ONE hundred Sussex students, UCU members and students from other universities marched through the campus of a snow-bound University of Sussex yesterday lunchtime.

The ‘Fight Privatisation – Take Control of Campus’ demonstration was called in support of the struggle against privatisation of the services at the university and in support of the students’ occupation of the Bramber House Conference Centre which has been continuing for over a month.

Addressing the students before the march commenced, Adriano Merola, a final year international relations student at Sussex, said: ‘Nature has done the job for us and closed down campus, but we have to make sure we shut it down by any means necessary.’

Tom Hickey, UCU Chair University of Brighton, NEC member, said: ‘I think this is a pivotal struggle. The eyes of the whole education sector are on Sussex. Every employee in every university and future generations of students will owe a debt of gratitude to what the occupiers at Sussex are doing now.’

The demonstration was also supported by students from Royal Holloway, Goldsmiths, Slade and UCL.

Sally Hunt, General Secretary of the UCU, said of the occupation: ‘Today the occupiers at the University of Sussex are offering us all a lead in effective resistance to privatisation.

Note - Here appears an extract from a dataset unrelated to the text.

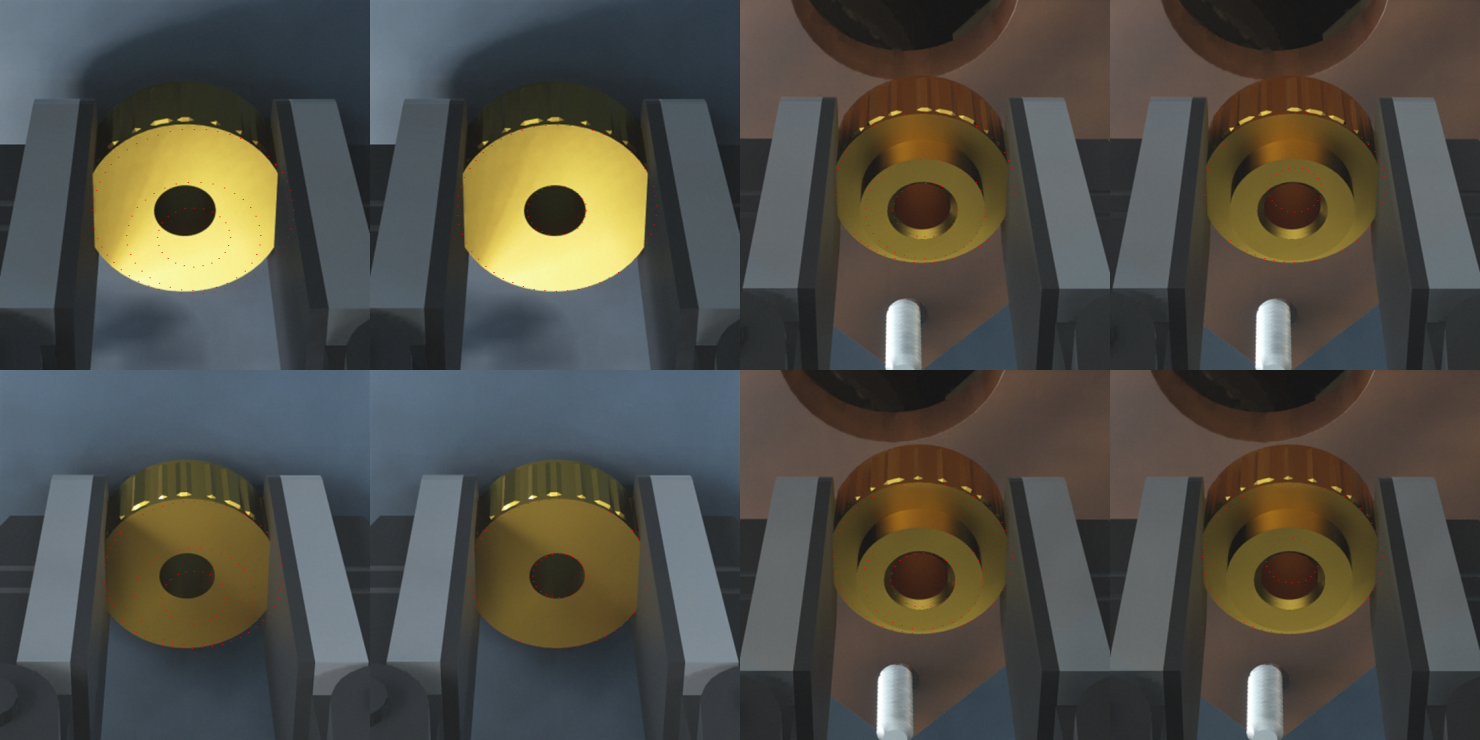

‘As staff in universities, we have a duty not only to support them but to come to their aid. They need collections of money to keep them going. They need tens of thousands of signatures on the on-line petition to register that they are not alone.

‘They need visiting delegations and speakers from trade union branches and student unions and community groups from across the country. They need their resistance to privatisation in education to link up with the campaigns against hospital closures and the reduction in fire-fighting cover and job cuts in the public sector.’